A qualquer hora ou lugar
Resistir não há quem possa
Fox, rock, frevo, maxixe, baião
Lambada, erudita, chorinho e sambão
Tudo isso é bossa
É muito mais se a gente gosta
Tudo isso é bossa nossa
É todo o som que a turma gosta
Isso é bossa nossa
É a nossa bossa
10. Estrelato
Letra e música: Paulo Roberto Padilha
Toc-Toc-Toc-Toc-Toc-Toc...
- Pois não?!!! Pois não?!!!
- Olá!
Quero saber se há um lugar para mim nesse espetáculo
Eu canto, eu danço, faço mil estrepolias
Palhaçadas, provoco gargalhadas.... hahahahahahahaha...
Sou ótimo ator, coreógrafo, cenógrafo, encenador
Sou também encenador!
Porém se estiver tudo ocupado
Não me faço de arrogado
Aceito dividir meio a meio, o palco
Com o astro principal, com a primeira bailarina
Ficando em semi-evidência até o fechar das cortinas
Ficando em semi-evidência até o fechar das cortinas...
Tudo ok se não há jeito
Ainda bem que eu sou perfeito!
Compondo trilha sonora
Escolhendo o figurino
Afinando a iluminação
Acertando a sonoplastia
E tirando fotografias... e tirando fotografias!!!
Mas, se mesmo assim, não houver vaga para mim
Concordo em ser figurante, contra-regra, maquinista
Cuidar da carpintaria
Carregar o cenário, afinar piano
Segurar o canhão até o fim do ano
Só até o fim do ano...
Tudo ok se não há jeito
Ainda bem que eu sou perfeito!
Pra vender os programas
Ficar na bilheteria
Receber os bilhetinhos
Vigiar a portaria
E limpar todo o teatro logo após o espetáculo
E limpar todo o teatro logo após o espetáculo....
1 De fato todos eles foram originalmente escritos a mão, em folhas pautadas de um bloco de cartas marca BRASIL. Três deles, todos eles sertanejos, escritos em Montes Claros e em Pirapora, na beira do rio São Francisco.

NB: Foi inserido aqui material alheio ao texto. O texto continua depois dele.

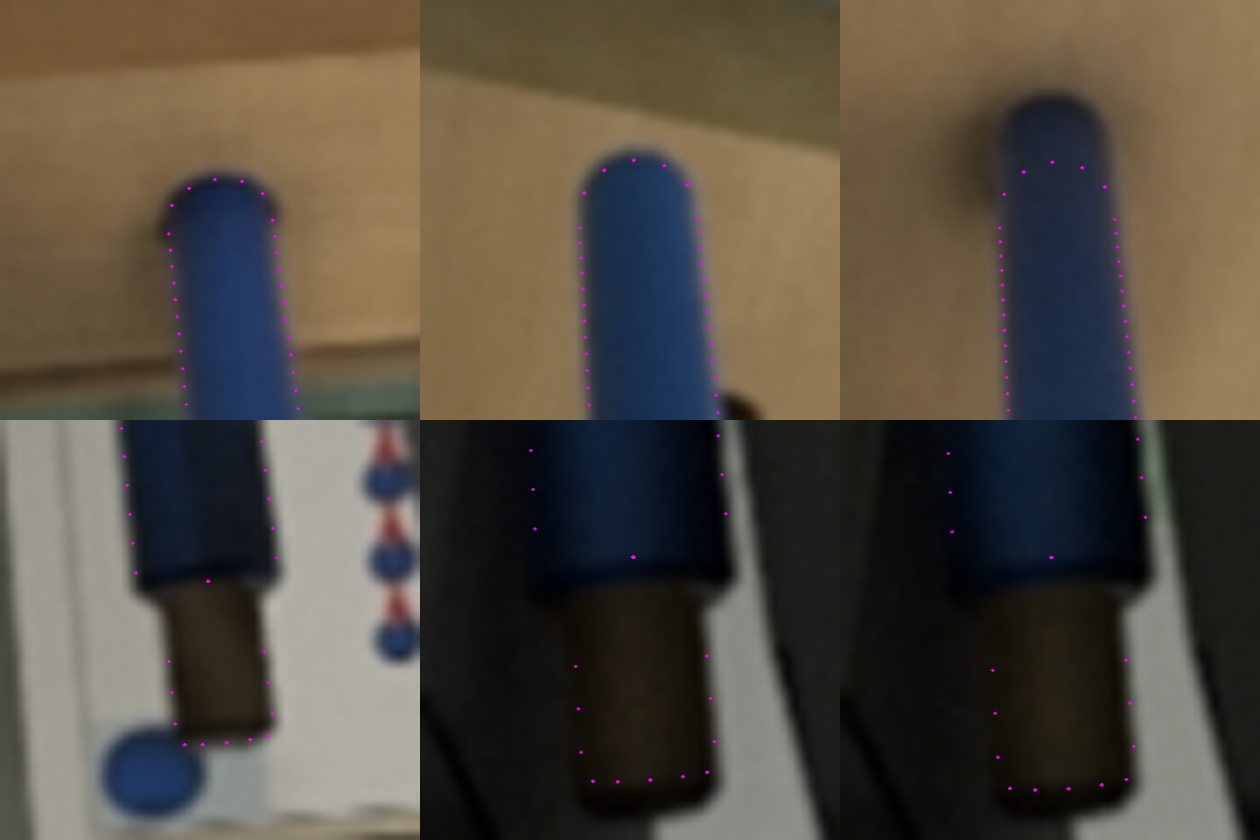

Os outros sete, de mar e de sertão, escritos em Florianópolis, na beira do mar, durante o outono de maio de 2006. A musicalização dos poemas foi feita no bairro de Itaquera, zona leste da cidade de São Paulo, de 28 a 30 de dezembro de 2007.
2 Durante muitos anos chamada: Desterro, Ilha do Desterro
3 No ano em que festejamos os cinqüejnta anos de publicação do Grande Sertão: veredas e do Corpo de Baile, de João Guimarães Rosa.
4 Que vira lagoa mansa em Três Marias e lagoa furiosa em Sobradinho.